Saranno poi delle proiezioni (immagini delle Guerra Civile, figurazioni astratte, vecchie fotografie che ritraggono uomini e donne di diverse etnie) a vivificare questa scena aperta, aerea e luminosa, in cui le colonne, inizialmente allineate, verranno poi spostate dagli stessi danzatori come a creare un porticato da tempio greco. All’atmosfera sospesa e senza tempo del palcoscenico (venata, tuttavia, da momenti di inquietudine, come quando viene proiettata l’immagine della Casa Bianca in fiamme – forse un rimando al tentativo di assassinio di Washington?), fanno da contrappunto i pulpiti posti ai lati del proscenio da cui saranno pronunciati i testi e cantate le canzoni menzionate all’inizio: si tratta di parole che portano il ricordo dei seicentomila morti della guerra di secessione, ne ricostruiscono le fasi e ricordano il percorso del feretro di Lincoln assassinato fino a Springfield.
Ecco che, allora, i riferimenti alla storia, oltre a fornire la struttura complessiva dell’intero spettacolo, sembrano così coagularsi attorno alla ribalta, mentre la scena è del tutto occupata dalla bellezza e dall’energia della danza, in uno scambio ininterrotto fra palco e proscenio.
Si tratta di una danza aerea, leggera, aperta, bella da vedere. I danzatori percorrono delle distanze quasi senza peso: saltano, certo, ma non per fare sfoggio del proprio virtuosismo tecnico; quando si staccano dal suolo, così come quando sono a terra, sembrano costantemente attraversati da un’energia che li sostiene, liberandoli della loro sostanza corporea. Ciò è ancor più significativo perché si tratta di corpi fortemente caratterizzati, dal danzatore esile a quello possente e atletico, dalla danzatrice asiatica a quella afroamericana.

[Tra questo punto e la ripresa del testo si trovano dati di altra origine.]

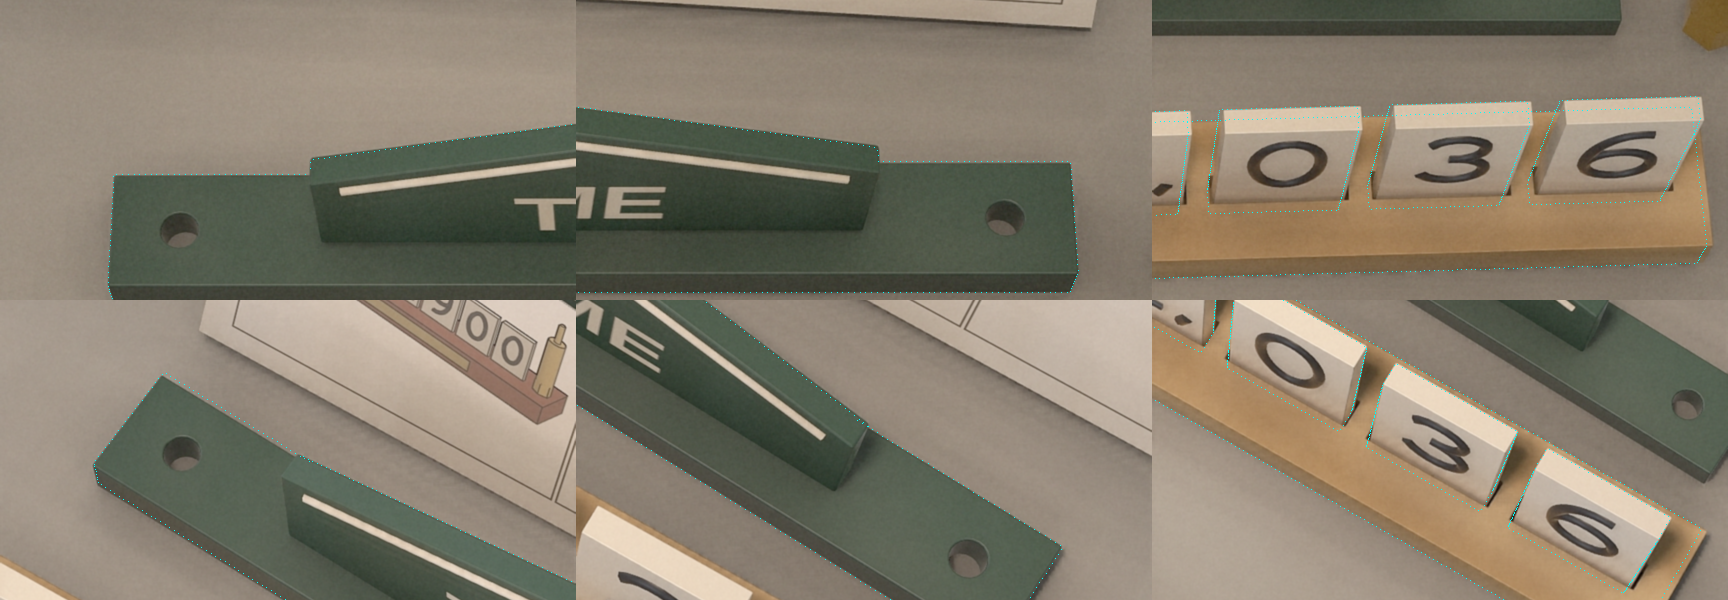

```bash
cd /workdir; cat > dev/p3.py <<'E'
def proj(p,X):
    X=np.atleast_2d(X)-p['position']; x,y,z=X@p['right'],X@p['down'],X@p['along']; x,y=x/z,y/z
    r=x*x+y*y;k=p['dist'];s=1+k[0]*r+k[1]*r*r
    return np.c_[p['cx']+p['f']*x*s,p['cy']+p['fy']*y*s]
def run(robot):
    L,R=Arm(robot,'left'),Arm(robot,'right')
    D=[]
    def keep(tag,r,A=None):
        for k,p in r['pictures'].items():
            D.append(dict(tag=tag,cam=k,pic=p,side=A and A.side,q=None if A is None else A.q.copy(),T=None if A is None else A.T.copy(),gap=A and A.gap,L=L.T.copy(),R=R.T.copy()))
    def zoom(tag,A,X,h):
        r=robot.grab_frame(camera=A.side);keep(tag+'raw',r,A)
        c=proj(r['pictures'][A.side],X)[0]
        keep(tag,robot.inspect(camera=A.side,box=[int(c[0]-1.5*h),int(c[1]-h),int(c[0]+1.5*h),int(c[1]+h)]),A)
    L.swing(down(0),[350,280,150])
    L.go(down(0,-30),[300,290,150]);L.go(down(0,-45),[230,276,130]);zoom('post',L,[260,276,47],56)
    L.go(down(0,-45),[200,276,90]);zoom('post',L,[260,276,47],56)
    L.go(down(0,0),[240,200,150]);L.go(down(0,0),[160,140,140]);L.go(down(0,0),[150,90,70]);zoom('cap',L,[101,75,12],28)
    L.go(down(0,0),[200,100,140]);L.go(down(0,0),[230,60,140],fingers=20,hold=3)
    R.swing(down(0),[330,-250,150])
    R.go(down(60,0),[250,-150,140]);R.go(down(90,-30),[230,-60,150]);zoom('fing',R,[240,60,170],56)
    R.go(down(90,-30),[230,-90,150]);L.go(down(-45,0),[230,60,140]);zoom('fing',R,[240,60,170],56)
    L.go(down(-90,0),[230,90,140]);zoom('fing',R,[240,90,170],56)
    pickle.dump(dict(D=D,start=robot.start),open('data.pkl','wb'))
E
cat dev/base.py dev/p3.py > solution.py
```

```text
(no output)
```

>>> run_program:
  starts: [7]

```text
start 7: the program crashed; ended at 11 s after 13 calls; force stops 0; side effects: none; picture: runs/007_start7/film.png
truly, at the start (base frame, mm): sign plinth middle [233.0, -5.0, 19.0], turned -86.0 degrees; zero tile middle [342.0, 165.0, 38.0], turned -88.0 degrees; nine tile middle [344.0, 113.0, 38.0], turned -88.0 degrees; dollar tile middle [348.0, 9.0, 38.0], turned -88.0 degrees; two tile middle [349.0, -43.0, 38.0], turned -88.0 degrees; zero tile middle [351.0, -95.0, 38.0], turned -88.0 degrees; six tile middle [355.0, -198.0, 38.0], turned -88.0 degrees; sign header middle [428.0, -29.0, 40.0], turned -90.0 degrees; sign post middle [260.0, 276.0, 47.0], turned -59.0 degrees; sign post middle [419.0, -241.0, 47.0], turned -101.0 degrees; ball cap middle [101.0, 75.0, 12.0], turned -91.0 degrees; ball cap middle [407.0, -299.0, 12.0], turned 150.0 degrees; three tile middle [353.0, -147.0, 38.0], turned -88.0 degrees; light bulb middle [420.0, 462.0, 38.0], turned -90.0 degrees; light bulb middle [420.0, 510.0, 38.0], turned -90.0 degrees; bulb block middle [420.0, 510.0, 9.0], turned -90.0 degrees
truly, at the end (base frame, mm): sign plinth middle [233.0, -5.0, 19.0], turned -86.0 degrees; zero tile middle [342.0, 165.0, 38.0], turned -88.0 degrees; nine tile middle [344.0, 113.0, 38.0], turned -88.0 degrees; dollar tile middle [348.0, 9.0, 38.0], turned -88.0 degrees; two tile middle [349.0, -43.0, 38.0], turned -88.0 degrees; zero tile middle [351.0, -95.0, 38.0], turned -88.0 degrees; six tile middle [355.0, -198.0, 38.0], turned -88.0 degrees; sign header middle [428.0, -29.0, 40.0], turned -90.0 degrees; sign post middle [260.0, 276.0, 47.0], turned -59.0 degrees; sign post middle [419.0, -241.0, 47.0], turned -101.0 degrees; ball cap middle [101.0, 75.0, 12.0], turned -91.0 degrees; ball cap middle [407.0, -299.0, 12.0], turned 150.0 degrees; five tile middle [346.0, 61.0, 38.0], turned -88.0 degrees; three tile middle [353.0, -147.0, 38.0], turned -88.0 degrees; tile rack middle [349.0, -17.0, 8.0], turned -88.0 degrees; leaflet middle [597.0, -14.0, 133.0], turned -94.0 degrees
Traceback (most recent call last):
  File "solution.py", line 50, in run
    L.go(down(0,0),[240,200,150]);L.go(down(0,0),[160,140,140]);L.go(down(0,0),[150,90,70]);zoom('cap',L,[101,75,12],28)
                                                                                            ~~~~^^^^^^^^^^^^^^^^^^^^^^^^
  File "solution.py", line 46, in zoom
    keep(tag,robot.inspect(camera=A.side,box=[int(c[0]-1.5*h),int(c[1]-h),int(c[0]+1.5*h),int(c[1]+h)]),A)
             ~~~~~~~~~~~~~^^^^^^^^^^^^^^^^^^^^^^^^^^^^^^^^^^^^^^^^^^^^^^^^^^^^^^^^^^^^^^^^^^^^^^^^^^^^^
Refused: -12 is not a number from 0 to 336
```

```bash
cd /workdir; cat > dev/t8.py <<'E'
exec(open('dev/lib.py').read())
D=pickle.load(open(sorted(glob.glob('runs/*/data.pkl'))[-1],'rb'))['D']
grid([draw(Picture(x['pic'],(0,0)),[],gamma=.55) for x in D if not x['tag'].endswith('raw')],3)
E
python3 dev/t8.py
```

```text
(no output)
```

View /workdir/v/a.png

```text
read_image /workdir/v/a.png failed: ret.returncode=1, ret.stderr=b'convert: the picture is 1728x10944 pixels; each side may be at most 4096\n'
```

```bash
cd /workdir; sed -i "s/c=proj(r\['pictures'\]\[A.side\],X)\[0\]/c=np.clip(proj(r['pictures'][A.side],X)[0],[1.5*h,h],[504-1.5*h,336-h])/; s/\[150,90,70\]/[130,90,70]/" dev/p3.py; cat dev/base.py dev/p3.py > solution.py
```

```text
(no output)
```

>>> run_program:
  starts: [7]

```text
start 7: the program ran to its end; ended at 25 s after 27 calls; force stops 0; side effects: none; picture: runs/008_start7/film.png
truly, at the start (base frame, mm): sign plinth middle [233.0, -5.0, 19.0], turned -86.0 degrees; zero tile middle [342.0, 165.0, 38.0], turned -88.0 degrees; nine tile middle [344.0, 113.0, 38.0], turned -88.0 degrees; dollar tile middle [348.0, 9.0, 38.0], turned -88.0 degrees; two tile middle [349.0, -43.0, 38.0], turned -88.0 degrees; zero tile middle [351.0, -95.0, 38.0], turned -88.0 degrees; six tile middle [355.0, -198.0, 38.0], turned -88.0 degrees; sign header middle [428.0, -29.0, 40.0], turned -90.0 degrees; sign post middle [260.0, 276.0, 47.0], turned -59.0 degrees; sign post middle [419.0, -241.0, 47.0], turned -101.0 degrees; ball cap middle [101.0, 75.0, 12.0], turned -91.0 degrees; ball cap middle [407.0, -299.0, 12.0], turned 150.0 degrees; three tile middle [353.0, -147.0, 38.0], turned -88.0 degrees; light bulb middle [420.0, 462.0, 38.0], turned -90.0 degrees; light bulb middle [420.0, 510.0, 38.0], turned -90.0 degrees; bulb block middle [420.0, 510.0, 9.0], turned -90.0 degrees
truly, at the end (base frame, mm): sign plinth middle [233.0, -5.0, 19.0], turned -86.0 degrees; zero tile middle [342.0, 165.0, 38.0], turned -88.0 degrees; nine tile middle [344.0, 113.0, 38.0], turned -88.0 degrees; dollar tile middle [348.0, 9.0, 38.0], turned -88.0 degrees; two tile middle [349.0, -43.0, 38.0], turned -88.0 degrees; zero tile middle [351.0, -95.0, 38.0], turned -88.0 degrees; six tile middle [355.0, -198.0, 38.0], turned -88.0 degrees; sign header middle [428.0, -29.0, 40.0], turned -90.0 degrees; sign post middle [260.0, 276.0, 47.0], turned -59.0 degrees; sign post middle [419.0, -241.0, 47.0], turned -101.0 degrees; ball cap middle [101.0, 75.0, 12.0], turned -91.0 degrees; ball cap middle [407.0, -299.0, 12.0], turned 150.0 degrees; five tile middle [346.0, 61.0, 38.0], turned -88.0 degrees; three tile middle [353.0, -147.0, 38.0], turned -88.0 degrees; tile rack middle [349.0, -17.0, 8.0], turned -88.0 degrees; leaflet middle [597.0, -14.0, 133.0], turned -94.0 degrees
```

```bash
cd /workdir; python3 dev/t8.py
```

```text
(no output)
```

E’ un ritratto di un’umanità nobile perché legata da sentimenti di rispetto e solidarietà reciproci: tante volte nel corso dello spettacolo gli interpreti si immobilizzano lungo corridoi di luce, come a comporre un gruppo scultoreo: ognuno assume una posa ben precisa, ma, soprattutto, tutti insieme si sostengono, sorreggendosi l’un l’altro.
Il movimento è reso ancor più suggestivo e commovente dal commento musicale. Si va dalle note struggenti di un violoncello che suona Mozart, alla celebre “John Brown” interpretata da una soprano, fino ai vecchi canti gospel che celebrano la fede e l’amore per Dio, ed ecco che i danzatori si muovono con l’eleganza di creature angeliche, ma al tempo stesso umanissime.
Serenade/ The preposition, è un ‘discorso’ e una ‘proposta’ d’amore, che, è bene dirlo, poco ha a che fare col sentimentalismo.
Anche quando i testi pronunciati dagli interpreti (dal vivo o mediante registrazioni) raccontano esperienze vissute, queste ultime sono trasfigurate, nobilitate dalla pura bellezza dell’arte.
Si capisce allora quale può essere il senso di un’operazione artistica ispirata a un personaggio storico come Lincoln: essa rimanda alla vicenda “di una persona nata nel 1809” (Lincoln, per l’appunto), ma può (e deve) essere anche la storia di quanti, come Bill T Jones, si interrogano su ciò che alcuni protagonisti della storia possono significare per loro, su cosa rappresentano e, soprattutto, su quanto ci hanno insegnato.